Puis, ayant pris le temps de réfléchir et vu
le silence glacial adopté en guise de réponse par des institutions comme
l'ONM, j'ai finalement décidé de m'y mettre à mon tour.
Pourquoi ?
Pour la simple raison qu'ayant côtoyé ces deux hommes, j'ai cru, je crois
encore, que je pouvais prétendre à quelque légitimité pour pouvoir en
parler.
J'ai connu Abane Ramdane pendant les durs moments de la Bataille
d'Alger et même avant puisque c'est moi qui, le 7 mars I955, étais allé
l'accueillir chez un marchand de lait de la Haute-Casbah pour le conduire au cœur
de la “Vieille ville” où il devait rencontrer Krim Belkacem et Amar
Ouamrane.
Brisant le carcan de la “liberté surveillée” à laquelle on avait
conditionné sa libération de la prison d'Albi en France et dont il devait
observer le fastidieux et humiliant rituel d'aller se présenter tous les
jours à la gendarmerie de l'ex-Fort National, prenant sur lui, Abane
décide un jour de s'éloigner de cette contrainte et de l'inactivité
politique pour laquelle il avait été placé en résidence surveillée en
Kabylie.
Dans ces circonstances- là, il va de soi que son arrivée à Alger faisait
fatalement de lui, côté français, un évadé à part entière et, côté
algérien, quelqu'un qui, en toute conscience, entrait dans la clandestinité
pour s'engager dans une lutte qu'il poursuivra jusqu'à son assassinat au
Maroc par ses pairs.
D'un point de vue purement militant, c'est un futur chef de guerre qui optait
pour l'action directe pendant que d'autres “responsables” attendaient,
sans l'ombre d'une inquiétude, sur les berges étoilées du Nil que tout soit
prêt pour venir mettre leur grain de sel dans le dernier combat de Justes
contre la France coloniale.
J'ai connu aussi Ahmed Ben Bella dont le nom véritable est Méziani
Ahmed et au sujet duquel je ne dévoilerai aucun secret en rappelant qu'il
n'a jamais aliéné sa nationalité, marocaine, même au moment des grands
choix.
Dire que je l'ai bien connu, serait prétention de ma part.

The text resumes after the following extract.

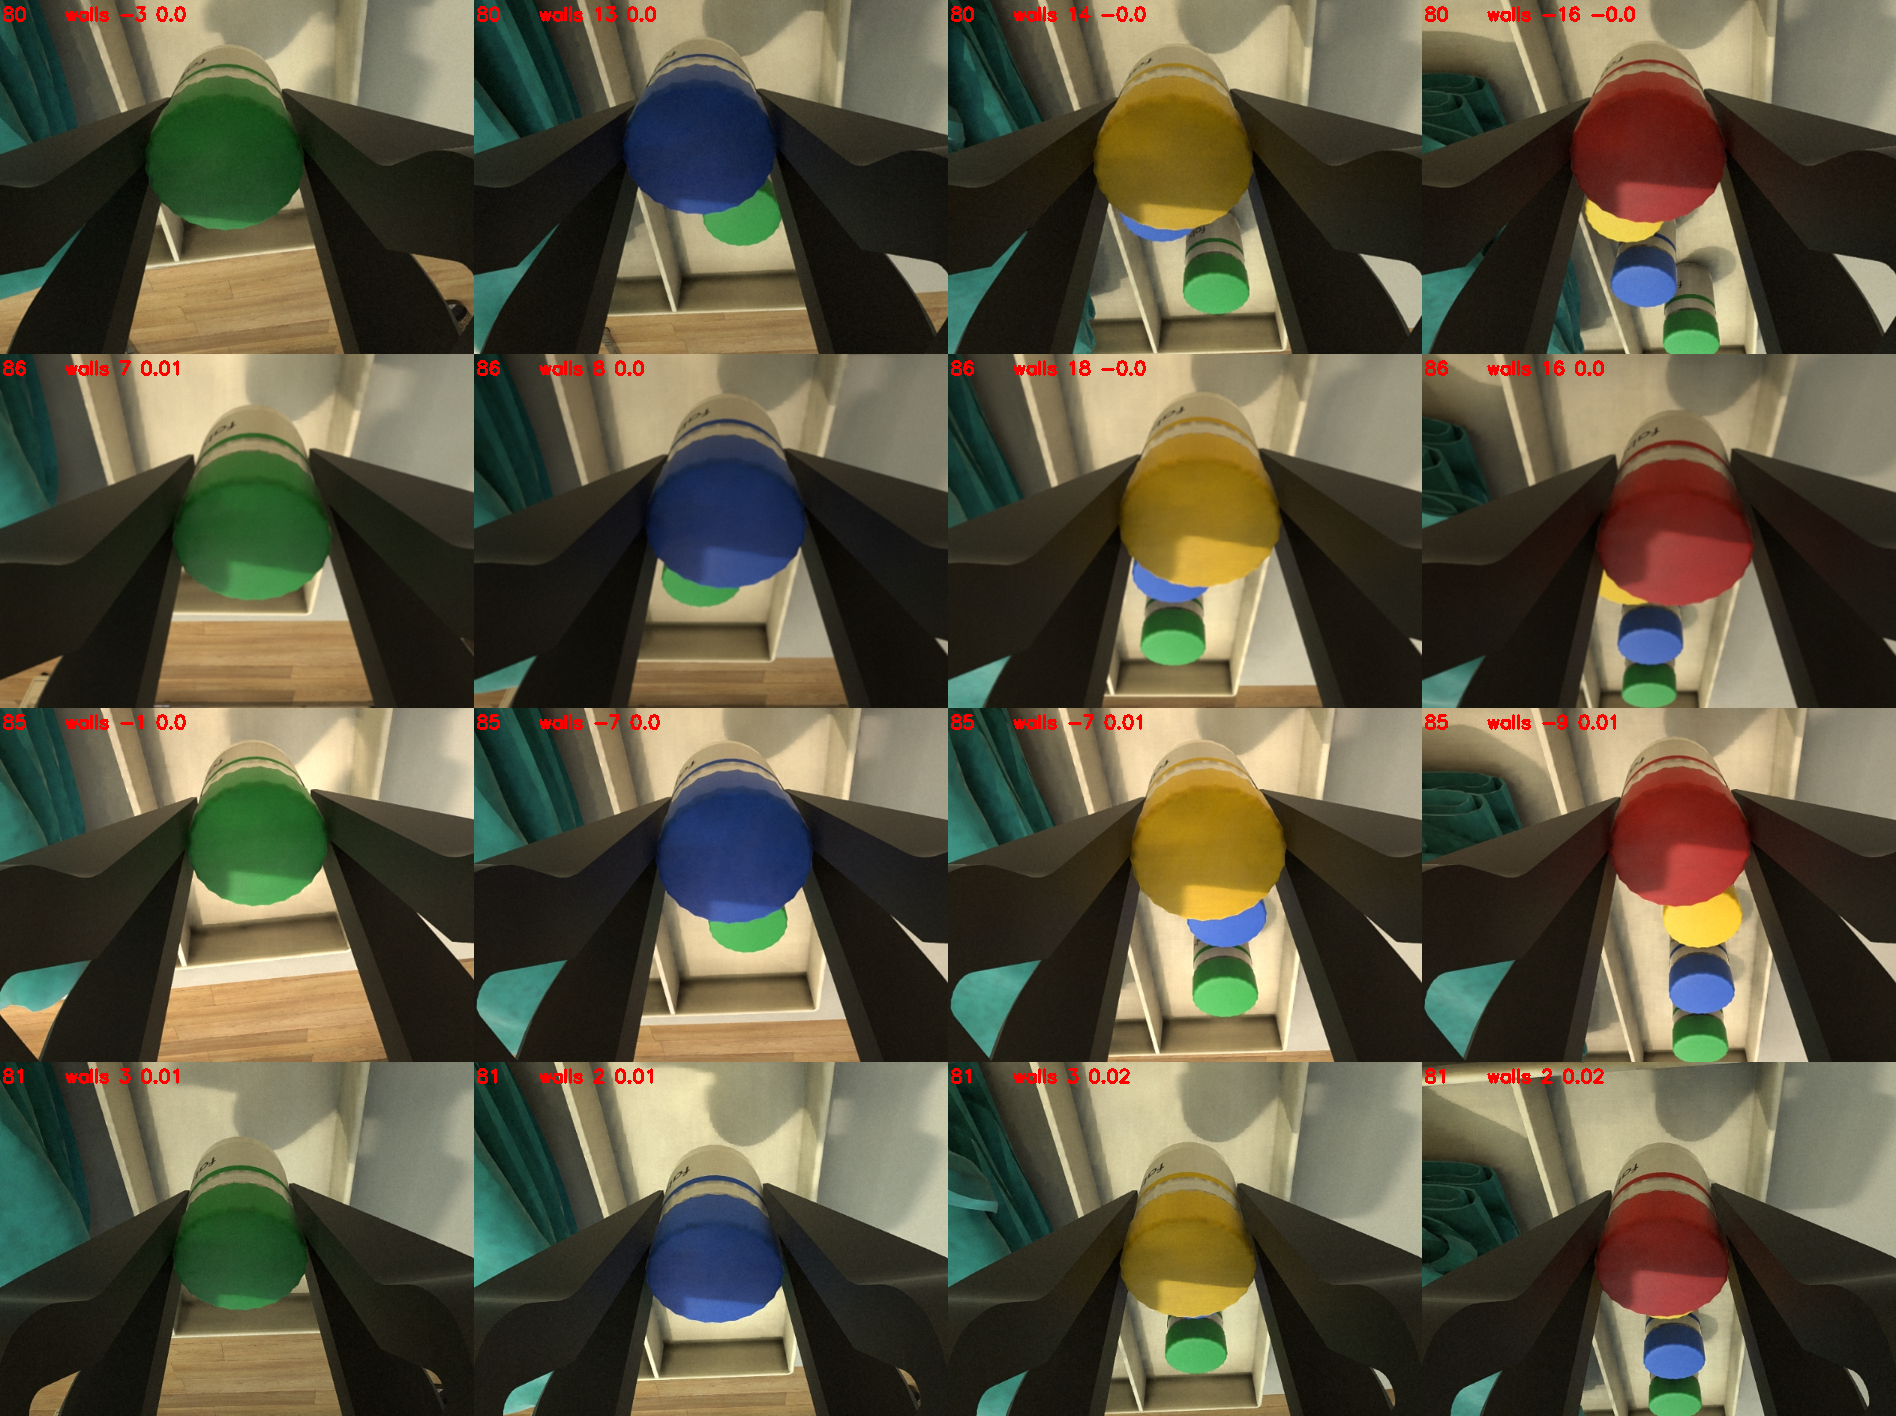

Mais comme j'ai pu
l'approcher de très près à diverses reprises et dans différentes
circonstances, de même que j'ai pu, sans me forcer, relever chez lui
certaines “constantes” dont l'absence totale de scrupules pourrait figurer
en tête d'une longue liste de défauts dont l'envie et un quant-à-soi
surdimensionné ne sont pas des moindres.
À tous ces titres je pourrai certes dire que je le connais mais l'homme est
composé de tellement de facettes que je continue toujours à me poser la
même question : qui est-il au juste ? Hier, c'était, à n'en pas douter, un
militant du Mouvement national qui avait choisi, dès le principe, le parti de
Messali Hadj dont il était resté proche aussi bien par les “idées”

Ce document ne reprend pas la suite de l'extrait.